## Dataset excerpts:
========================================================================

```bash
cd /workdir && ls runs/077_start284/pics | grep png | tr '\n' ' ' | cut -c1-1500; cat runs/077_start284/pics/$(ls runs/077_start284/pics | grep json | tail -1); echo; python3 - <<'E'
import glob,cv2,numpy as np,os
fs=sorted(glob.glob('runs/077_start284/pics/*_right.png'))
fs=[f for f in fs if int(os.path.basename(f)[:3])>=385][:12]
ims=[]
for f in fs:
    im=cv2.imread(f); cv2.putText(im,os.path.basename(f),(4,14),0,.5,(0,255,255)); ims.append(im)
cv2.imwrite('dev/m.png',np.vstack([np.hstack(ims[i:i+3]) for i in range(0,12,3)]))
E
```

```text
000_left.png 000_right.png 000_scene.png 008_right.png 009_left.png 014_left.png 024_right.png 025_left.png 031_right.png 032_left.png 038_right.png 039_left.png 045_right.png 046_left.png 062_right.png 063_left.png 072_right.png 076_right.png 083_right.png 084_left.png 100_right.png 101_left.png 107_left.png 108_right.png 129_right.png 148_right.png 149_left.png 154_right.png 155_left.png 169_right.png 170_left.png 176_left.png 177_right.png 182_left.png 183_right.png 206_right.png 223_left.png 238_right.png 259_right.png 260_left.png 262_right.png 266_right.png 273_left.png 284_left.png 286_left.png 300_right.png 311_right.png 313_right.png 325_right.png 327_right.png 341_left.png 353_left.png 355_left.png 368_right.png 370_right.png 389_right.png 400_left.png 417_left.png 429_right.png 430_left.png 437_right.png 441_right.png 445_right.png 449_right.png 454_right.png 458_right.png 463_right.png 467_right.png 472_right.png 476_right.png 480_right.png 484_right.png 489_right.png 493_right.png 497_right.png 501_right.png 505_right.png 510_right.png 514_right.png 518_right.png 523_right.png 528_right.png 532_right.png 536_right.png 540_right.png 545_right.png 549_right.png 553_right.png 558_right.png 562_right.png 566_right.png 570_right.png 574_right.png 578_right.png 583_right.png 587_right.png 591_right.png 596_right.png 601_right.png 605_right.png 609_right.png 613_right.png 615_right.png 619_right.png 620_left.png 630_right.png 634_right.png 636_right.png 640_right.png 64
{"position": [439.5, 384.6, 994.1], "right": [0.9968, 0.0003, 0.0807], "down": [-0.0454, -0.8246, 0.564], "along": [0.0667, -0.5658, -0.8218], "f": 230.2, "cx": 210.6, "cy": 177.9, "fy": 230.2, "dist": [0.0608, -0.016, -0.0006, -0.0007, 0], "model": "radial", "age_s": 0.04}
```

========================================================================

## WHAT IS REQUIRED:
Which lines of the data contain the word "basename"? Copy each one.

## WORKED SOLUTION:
fs=[f for f in fs if int(os.path.basename(f)[:3])>=385][:12]
    im=cv2.imread(f); cv2.putText(im,os.path.basename(f),(4,14),0,.5,(0,255,255)); ims.append(im)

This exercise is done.